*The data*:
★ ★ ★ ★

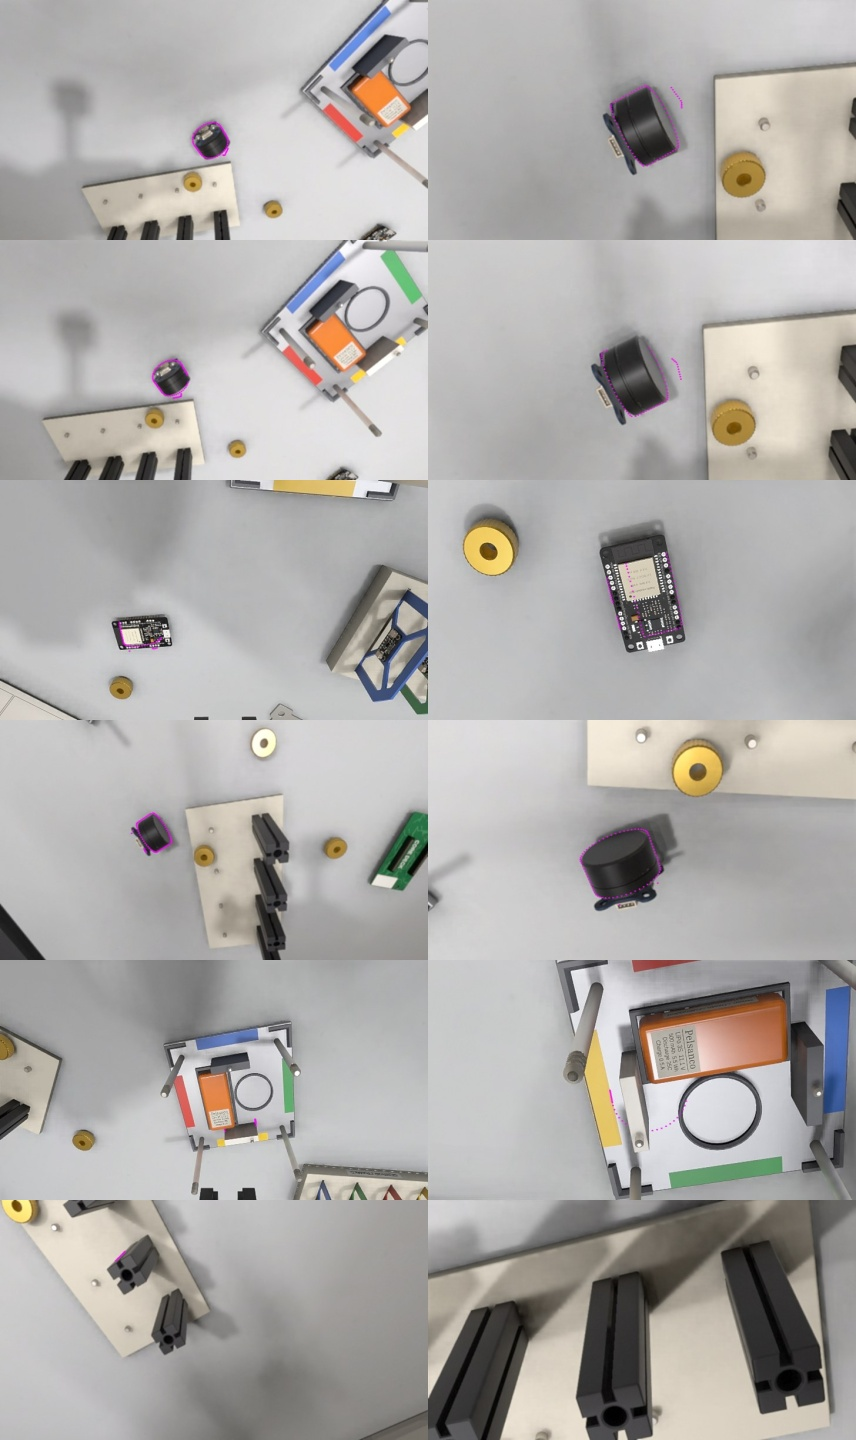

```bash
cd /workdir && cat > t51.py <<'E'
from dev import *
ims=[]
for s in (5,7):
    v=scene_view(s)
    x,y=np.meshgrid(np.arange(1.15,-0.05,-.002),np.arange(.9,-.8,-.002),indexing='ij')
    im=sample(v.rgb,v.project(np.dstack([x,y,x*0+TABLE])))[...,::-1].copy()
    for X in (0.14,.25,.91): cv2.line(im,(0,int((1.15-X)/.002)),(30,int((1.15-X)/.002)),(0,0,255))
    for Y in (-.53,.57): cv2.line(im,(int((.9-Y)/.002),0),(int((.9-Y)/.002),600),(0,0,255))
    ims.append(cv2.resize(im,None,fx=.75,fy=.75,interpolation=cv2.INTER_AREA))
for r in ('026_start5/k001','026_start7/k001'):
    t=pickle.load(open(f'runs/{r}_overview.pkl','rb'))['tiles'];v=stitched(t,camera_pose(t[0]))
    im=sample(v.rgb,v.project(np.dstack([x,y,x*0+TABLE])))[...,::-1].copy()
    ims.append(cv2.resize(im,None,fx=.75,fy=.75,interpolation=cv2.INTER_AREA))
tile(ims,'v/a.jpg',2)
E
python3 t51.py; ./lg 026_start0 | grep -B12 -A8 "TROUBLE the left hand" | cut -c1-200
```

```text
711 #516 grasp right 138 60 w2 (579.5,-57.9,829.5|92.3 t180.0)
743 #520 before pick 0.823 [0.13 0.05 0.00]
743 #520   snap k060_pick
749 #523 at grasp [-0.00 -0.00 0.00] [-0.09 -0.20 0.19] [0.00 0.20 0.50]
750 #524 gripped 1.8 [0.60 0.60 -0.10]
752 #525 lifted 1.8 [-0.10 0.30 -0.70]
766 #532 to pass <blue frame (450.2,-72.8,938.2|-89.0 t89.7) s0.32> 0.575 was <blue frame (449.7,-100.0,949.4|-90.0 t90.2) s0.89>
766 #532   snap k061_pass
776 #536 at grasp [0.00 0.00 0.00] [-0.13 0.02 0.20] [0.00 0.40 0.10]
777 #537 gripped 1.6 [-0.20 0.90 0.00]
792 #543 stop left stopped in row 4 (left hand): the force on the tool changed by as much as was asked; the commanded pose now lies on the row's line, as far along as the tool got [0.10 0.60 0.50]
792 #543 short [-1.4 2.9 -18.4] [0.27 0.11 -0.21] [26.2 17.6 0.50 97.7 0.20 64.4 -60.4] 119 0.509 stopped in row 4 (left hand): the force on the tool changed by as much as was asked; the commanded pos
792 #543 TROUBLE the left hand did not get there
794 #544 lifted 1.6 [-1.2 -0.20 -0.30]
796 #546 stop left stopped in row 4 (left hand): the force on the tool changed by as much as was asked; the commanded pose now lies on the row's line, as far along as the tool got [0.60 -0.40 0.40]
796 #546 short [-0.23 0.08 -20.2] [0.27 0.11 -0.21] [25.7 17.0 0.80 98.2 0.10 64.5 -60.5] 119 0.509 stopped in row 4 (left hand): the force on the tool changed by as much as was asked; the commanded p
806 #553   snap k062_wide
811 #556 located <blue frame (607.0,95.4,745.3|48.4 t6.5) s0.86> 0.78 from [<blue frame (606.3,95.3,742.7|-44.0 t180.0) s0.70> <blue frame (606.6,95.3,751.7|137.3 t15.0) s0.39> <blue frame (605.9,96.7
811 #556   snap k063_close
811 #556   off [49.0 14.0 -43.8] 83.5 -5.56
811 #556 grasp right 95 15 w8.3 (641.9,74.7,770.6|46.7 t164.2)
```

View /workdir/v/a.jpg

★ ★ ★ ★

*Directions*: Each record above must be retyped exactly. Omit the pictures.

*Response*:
```bash
cd /workdir && cat > t51.py <<'E'
from dev import *
ims=[]
for s in (5,7):
    v=scene_view(s)
    x,y=np.meshgrid(np.arange(1.15,-0.05,-.002),np.arange(.9,-.8,-.002),indexing='ij')
    im=sample(v.rgb,v.project(np.dstack([x,y,x*0+TABLE])))[...,::-1].copy()
    for X in (0.14,.25,.91): cv2.line(im,(0,int((1.15-X)/.002)),(30,int((1.15-X)/.002)),(0,0,255))
    for Y in (-.53,.57): cv2.line(im,(int((.9-Y)/.002),0),(int((.9-Y)/.002),600),(0,0,255))
    ims.append(cv2.resize(im,None,fx=.75,fy=.75,interpolation=cv2.INTER_AREA))
for r in ('026_start5/k001','026_start7/k001'):
    t=pickle.load(open(f'runs/{r}_overview.pkl','rb'))['tiles'];v=stitched(t,camera_pose(t[0]))
    im=sample(v.rgb,v.project(np.dstack([x,y,x*0+TABLE])))[...,::-1].copy()
    ims.append(cv2.resize(im,None,fx=.75,fy=.75,interpolation=cv2.INTER_AREA))
tile(ims,'v/a.jpg',2)
E
python3 t51.py; ./lg 026_start0 | grep -B12 -A8 "TROUBLE the left hand" | cut -c1-200
```

```text
711 #516 grasp right 138 60 w2 (579.5,-57.9,829.5|92.3 t180.0)
743 #520 before pick 0.823 [0.13 0.05 0.00]
743 #520   snap k060_pick
749 #523 at grasp [-0.00 -0.00 0.00] [-0.09 -0.20 0.19] [0.00 0.20 0.50]
750 #524 gripped 1.8 [0.60 0.60 -0.10]
752 #525 lifted 1.8 [-0.10 0.30 -0.70]
766 #532 to pass <blue frame (450.2,-72.8,938.2|-89.0 t89.7) s0.32> 0.575 was <blue frame (449.7,-100.0,949.4|-90.0 t90.2) s0.89>
766 #532   snap k061_pass
776 #536 at grasp [0.00 0.00 0.00] [-0.13 0.02 0.20] [0.00 0.40 0.10]
777 #537 gripped 1.6 [-0.20 0.90 0.00]
792 #543 stop left stopped in row 4 (left hand): the force on the tool changed by as much as was asked; the commanded pose now lies on the row's line, as far along as the tool got [0.10 0.60 0.50]
792 #543 short [-1.4 2.9 -18.4] [0.27 0.11 -0.21] [26.2 17.6 0.50 97.7 0.20 64.4 -60.4] 119 0.509 stopped in row 4 (left hand): the force on the tool changed by as much as was asked; the commanded pos
792 #543 TROUBLE the left hand did not get there
794 #544 lifted 1.6 [-1.2 -0.20 -0.30]
796 #546 stop left stopped in row 4 (left hand): the force on the tool changed by as much as was asked; the commanded pose now lies on the row's line, as far along as the tool got [0.60 -0.40 0.40]
796 #546 short [-0.23 0.08 -20.2] [0.27 0.11 -0.21] [25.7 17.0 0.80 98.2 0.10 64.5 -60.5] 119 0.509 stopped in row 4 (left hand): the force on the tool changed by as much as was asked; the commanded p
806 #553   snap k062_wide
811 #556 located <blue frame (607.0,95.4,745.3|48.4 t6.5) s0.86> 0.78 from [<blue frame (606.3,95.3,742.7|-44.0 t180.0) s0.70> <blue frame (606.6,95.3,751.7|137.3 t15.0) s0.39> <blue frame (605.9,96.7
811 #556   snap k063_close
811 #556   off [49.0 14.0 -43.8] 83.5 -5.56
811 #556 grasp right 95 15 w8.3 (641.9,74.7,770.6|46.7 t164.2)
```

View /workdir/v/a.jpg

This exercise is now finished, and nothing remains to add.